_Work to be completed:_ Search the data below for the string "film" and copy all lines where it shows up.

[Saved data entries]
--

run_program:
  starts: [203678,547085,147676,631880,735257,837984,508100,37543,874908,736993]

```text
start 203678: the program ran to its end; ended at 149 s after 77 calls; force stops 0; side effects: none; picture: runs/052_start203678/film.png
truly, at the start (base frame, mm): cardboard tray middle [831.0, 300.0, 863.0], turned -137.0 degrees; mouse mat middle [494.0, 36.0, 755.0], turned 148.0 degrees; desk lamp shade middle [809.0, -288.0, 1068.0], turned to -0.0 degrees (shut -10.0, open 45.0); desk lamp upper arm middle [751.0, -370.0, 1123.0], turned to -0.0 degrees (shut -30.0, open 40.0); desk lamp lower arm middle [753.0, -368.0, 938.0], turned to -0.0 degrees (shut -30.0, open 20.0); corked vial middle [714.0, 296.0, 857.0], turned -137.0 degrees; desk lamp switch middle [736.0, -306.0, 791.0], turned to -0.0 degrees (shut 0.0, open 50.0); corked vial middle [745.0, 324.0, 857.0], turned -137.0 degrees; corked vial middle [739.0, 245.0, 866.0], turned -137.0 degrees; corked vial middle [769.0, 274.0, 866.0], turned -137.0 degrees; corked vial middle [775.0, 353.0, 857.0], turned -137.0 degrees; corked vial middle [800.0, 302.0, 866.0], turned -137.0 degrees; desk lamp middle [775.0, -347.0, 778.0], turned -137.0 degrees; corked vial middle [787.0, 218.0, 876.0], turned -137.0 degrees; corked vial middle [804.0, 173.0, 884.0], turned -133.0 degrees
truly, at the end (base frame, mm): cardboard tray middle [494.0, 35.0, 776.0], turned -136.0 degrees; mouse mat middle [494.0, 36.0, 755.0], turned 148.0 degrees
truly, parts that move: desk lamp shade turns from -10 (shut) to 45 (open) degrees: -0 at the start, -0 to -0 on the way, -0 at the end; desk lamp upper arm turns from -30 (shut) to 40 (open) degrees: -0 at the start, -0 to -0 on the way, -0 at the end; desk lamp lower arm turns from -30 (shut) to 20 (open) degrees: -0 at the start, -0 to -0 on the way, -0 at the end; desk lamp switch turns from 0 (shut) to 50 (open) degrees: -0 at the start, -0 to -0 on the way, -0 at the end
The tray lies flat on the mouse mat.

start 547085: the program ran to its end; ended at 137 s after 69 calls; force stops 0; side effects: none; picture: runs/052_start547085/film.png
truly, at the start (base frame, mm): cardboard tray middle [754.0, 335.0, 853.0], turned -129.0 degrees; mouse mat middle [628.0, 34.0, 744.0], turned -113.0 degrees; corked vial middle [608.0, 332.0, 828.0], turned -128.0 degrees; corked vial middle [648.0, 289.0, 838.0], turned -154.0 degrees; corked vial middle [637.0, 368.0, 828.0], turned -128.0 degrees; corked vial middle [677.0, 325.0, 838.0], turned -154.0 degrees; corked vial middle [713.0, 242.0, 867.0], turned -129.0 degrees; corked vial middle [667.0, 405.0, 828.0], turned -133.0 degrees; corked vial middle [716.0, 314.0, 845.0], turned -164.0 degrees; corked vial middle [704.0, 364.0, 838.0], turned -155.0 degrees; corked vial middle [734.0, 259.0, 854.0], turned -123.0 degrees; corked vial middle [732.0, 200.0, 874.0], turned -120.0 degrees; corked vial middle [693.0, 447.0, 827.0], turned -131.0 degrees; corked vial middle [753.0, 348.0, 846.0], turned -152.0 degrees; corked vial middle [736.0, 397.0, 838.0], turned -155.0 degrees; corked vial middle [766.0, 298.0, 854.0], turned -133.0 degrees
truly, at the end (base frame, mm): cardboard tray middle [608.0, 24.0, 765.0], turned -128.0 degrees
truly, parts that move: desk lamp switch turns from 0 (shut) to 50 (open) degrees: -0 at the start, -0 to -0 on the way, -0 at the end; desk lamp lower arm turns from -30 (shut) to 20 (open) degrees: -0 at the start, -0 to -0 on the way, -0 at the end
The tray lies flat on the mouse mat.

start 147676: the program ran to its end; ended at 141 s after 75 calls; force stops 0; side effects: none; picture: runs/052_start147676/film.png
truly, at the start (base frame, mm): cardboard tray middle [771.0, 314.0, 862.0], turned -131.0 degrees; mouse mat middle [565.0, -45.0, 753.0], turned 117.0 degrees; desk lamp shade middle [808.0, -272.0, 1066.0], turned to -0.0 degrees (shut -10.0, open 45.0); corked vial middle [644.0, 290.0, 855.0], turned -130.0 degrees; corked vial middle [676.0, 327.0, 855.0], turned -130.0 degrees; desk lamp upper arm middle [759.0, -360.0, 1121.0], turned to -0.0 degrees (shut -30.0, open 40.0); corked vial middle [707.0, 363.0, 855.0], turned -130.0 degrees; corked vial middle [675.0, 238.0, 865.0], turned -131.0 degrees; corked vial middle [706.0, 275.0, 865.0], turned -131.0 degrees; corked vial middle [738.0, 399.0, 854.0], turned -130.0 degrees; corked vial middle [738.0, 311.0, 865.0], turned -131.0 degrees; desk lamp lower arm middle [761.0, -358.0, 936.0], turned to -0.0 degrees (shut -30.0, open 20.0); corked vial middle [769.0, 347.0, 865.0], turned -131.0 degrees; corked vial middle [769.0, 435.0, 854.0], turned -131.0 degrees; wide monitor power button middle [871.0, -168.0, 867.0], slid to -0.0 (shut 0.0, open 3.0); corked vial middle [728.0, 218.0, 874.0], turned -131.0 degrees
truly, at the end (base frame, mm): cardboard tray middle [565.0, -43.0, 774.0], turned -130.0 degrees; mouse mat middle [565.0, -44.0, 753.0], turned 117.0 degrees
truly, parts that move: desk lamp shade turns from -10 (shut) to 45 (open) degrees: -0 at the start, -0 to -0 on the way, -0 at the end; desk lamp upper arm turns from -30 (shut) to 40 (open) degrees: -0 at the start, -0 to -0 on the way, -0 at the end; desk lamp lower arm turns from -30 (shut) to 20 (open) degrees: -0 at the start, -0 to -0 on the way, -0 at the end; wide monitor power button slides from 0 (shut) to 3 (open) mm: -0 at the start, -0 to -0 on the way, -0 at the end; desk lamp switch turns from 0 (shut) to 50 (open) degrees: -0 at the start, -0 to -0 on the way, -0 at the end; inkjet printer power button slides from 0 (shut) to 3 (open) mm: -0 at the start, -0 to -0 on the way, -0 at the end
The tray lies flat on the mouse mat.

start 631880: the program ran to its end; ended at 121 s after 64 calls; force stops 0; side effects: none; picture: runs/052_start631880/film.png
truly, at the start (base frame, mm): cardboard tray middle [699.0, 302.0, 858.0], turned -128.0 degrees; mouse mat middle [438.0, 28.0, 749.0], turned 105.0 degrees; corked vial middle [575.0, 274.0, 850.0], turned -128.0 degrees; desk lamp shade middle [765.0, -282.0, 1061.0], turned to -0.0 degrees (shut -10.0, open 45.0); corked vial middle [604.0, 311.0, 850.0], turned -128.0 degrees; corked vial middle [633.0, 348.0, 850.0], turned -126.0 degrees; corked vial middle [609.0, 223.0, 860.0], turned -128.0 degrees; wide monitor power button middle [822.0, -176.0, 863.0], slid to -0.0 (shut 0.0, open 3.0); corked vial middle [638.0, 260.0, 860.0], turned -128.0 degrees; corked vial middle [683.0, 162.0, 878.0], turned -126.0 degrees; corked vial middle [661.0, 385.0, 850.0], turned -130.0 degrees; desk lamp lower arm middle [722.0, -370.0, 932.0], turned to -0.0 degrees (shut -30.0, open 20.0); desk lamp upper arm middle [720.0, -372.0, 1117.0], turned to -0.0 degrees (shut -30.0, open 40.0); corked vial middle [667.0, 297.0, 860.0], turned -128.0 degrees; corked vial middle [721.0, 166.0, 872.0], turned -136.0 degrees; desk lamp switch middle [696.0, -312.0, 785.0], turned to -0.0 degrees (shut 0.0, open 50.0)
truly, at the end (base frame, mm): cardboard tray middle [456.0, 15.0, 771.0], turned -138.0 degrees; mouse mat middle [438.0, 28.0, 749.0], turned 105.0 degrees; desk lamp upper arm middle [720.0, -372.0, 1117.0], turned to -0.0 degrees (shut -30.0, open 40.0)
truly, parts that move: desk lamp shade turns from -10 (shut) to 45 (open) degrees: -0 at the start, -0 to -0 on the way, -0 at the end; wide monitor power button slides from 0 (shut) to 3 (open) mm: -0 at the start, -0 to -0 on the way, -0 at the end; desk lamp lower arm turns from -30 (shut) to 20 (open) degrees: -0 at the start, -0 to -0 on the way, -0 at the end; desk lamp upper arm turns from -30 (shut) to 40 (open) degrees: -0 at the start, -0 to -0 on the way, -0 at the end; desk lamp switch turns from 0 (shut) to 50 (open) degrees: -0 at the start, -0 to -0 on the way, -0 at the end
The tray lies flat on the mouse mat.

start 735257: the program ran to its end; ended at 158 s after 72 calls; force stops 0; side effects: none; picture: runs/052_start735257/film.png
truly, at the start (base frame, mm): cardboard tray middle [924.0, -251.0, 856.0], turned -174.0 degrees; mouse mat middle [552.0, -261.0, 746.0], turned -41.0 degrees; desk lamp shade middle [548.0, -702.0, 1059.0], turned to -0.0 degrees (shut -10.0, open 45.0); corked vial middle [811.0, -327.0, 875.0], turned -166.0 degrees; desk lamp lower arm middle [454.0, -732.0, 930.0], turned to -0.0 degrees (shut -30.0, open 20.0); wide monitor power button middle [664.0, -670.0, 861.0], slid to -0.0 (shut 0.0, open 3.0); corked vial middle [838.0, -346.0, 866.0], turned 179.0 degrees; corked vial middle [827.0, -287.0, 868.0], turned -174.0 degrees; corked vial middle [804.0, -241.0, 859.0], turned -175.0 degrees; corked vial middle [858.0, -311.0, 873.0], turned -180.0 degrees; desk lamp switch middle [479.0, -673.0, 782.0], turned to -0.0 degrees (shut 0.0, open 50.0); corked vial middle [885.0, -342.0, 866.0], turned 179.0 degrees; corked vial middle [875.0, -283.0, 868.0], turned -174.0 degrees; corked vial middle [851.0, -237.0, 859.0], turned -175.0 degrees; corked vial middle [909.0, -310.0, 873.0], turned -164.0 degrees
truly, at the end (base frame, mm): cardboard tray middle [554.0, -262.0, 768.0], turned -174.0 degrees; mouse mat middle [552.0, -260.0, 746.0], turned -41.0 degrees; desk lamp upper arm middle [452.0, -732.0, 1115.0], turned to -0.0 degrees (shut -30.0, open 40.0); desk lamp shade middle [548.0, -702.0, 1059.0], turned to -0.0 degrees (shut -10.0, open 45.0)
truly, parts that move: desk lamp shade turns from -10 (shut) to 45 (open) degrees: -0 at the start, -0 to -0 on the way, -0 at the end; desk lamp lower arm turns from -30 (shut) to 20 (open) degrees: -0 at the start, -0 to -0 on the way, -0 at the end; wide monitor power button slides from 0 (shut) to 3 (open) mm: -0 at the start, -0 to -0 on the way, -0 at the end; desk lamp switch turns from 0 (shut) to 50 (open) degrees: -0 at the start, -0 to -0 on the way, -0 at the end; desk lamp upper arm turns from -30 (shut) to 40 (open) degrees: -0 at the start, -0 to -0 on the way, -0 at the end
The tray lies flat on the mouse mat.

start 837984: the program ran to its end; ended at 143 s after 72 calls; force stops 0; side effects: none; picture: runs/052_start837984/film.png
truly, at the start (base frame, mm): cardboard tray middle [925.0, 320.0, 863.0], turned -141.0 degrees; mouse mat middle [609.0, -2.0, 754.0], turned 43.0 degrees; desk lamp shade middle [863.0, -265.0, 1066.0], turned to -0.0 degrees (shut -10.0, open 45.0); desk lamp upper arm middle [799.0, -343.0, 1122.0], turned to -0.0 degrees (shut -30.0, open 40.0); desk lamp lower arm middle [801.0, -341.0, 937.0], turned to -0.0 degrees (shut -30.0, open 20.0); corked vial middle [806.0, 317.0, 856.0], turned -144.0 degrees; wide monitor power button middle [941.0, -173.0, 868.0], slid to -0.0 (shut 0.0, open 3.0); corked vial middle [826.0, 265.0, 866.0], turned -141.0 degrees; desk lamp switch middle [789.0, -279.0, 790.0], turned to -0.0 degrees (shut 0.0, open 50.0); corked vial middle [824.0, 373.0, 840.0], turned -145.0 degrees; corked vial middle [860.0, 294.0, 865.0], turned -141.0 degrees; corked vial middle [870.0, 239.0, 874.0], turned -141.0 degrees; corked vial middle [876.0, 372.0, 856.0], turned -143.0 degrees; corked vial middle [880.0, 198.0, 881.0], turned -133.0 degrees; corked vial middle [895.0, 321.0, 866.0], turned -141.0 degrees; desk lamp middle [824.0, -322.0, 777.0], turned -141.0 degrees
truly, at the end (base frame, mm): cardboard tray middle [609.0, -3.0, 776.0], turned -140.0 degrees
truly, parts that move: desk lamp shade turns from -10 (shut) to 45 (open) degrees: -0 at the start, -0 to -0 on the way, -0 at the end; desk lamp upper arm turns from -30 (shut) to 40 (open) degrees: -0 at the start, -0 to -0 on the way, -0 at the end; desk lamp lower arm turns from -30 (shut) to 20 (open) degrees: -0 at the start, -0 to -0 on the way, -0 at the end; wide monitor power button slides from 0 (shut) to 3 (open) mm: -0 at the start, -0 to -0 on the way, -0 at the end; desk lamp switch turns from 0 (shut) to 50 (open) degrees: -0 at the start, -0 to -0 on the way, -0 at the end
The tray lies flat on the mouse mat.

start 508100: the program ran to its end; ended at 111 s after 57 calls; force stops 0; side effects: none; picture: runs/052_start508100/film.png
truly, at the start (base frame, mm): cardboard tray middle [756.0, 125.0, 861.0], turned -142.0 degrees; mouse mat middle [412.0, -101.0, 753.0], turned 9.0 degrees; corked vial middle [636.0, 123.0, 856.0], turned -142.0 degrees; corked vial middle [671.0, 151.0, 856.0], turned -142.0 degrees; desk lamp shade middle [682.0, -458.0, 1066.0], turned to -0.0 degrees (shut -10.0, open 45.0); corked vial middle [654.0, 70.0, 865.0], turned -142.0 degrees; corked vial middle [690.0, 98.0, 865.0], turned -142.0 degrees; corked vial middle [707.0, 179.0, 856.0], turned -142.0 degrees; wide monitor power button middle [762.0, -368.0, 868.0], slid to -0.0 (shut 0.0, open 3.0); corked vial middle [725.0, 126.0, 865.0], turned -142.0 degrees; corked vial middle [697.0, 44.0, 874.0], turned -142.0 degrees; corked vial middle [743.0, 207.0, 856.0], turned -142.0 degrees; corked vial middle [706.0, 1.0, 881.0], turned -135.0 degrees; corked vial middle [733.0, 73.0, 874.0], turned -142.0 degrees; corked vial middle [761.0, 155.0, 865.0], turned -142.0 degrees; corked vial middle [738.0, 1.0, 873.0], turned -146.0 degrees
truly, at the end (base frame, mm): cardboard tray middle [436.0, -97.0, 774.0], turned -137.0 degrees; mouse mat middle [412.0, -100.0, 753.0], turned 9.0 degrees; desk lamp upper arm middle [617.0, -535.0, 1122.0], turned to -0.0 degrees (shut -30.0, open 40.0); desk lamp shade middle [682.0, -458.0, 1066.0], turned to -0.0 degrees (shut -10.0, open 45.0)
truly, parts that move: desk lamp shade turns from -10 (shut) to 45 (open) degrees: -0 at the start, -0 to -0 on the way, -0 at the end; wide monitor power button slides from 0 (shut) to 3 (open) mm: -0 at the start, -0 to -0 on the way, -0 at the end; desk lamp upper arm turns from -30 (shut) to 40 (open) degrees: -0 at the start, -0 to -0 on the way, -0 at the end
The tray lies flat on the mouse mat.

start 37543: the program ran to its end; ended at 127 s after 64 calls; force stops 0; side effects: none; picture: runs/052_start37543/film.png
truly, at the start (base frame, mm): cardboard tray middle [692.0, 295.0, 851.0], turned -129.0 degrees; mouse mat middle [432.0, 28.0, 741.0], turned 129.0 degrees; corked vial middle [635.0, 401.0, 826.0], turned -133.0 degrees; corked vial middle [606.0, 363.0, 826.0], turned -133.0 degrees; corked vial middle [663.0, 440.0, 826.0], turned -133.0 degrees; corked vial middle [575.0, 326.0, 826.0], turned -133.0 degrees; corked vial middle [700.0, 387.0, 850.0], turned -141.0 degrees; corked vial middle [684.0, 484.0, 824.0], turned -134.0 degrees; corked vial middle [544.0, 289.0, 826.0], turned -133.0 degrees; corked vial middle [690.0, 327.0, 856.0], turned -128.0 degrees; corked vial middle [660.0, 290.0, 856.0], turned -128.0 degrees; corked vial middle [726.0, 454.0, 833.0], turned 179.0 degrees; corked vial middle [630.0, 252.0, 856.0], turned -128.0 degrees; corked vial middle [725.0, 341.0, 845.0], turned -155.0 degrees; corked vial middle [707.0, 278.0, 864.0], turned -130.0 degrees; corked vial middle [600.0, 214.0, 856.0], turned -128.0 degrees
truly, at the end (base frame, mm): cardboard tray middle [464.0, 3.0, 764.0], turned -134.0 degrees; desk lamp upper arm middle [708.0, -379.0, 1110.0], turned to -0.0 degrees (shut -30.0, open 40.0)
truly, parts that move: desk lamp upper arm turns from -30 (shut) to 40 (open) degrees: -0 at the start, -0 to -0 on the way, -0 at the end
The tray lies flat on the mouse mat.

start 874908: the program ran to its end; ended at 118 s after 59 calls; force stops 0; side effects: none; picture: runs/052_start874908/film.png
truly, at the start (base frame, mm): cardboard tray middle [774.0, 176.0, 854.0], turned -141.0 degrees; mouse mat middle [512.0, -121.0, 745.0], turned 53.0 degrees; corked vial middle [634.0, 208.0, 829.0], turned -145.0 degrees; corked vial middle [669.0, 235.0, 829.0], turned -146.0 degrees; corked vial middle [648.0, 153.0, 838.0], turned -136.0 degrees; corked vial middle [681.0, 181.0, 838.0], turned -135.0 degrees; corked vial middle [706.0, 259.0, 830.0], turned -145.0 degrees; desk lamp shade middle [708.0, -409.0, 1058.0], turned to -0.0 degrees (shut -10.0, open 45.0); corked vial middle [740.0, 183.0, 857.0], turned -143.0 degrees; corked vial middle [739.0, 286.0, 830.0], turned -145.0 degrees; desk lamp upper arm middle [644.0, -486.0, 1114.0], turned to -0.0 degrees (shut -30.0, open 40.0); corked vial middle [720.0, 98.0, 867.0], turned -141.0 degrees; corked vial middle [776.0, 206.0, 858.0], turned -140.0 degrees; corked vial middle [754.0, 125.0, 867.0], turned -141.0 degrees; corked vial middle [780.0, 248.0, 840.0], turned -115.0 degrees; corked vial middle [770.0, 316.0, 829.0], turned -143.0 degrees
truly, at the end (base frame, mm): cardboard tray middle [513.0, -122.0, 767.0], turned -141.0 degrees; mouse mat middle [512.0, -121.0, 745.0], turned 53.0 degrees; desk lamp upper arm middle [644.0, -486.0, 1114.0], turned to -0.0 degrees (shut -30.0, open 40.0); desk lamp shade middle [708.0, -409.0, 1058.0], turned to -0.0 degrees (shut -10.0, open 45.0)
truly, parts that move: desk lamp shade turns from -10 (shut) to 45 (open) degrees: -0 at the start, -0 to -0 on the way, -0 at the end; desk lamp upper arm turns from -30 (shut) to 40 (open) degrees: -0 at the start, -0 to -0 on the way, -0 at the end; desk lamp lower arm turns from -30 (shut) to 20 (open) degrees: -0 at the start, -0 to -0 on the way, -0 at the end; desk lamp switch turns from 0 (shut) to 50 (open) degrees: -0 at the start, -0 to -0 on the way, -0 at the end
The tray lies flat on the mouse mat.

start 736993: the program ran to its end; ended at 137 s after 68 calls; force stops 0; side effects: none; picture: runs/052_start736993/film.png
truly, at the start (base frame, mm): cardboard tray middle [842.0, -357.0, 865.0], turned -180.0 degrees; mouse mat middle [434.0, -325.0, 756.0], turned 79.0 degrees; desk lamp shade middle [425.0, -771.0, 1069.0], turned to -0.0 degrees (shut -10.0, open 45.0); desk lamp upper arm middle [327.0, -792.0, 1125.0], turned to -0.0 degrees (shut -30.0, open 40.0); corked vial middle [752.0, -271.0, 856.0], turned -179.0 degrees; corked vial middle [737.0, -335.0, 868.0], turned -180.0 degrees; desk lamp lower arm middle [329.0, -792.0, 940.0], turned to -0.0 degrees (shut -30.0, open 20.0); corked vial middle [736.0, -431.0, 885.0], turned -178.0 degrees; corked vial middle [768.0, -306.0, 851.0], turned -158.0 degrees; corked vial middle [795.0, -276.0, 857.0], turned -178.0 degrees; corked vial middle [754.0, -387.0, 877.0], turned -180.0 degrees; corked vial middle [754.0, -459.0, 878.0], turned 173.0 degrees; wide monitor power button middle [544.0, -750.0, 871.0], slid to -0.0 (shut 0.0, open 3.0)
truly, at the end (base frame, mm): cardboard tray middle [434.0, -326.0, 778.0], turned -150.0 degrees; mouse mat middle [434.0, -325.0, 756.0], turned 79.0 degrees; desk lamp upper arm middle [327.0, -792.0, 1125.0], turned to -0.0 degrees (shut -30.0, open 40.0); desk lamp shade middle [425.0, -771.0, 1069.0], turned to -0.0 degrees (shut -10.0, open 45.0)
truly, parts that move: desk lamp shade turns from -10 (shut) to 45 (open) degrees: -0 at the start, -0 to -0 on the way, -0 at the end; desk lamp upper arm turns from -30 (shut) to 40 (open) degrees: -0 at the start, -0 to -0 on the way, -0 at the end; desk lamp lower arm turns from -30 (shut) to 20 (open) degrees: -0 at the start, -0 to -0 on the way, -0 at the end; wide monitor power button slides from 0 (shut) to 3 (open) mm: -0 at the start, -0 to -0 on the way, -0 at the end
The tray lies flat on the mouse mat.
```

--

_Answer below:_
start 203678: the program ran to its end; ended at 149 s after 77 calls; force stops 0; side effects: none; picture: runs/052_start203678/film.png
start 547085: the program ran to its end; ended at 137 s after 69 calls; force stops 0; side effects: none; picture: runs/052_start547085/film.png
start 147676: the program ran to its end; ended at 141 s after 75 calls; force stops 0; side effects: none; picture: runs/052_start147676/film.png
start 631880: the program ran to its end; ended at 121 s after 64 calls; force stops 0; side effects: none; picture: runs/052_start631880/film.png
start 735257: the program ran to its end; ended at 158 s after 72 calls; force stops 0; side effects: none; picture: runs/052_start735257/film.png
start 837984: the program ran to its end; ended at 143 s after 72 calls; force stops 0; side effects: none; picture: runs/052_start837984/film.png
start 508100: the program ran to its end; ended at 111 s after 57 calls; force stops 0; side effects: none; picture: runs/052_start508100/film.png
start 37543: the program ran to its end; ended at 127 s after 64 calls; force stops 0; side effects: none; picture: runs/052_start37543/film.png
start 874908: the program ran to its end; ended at 118 s after 59 calls; force stops 0; side effects: none; picture: runs/052_start874908/film.png
start 736993: the program ran to its end; ended at 137 s after 68 calls; force stops 0; side effects: none; picture: runs/052_start736993/film.png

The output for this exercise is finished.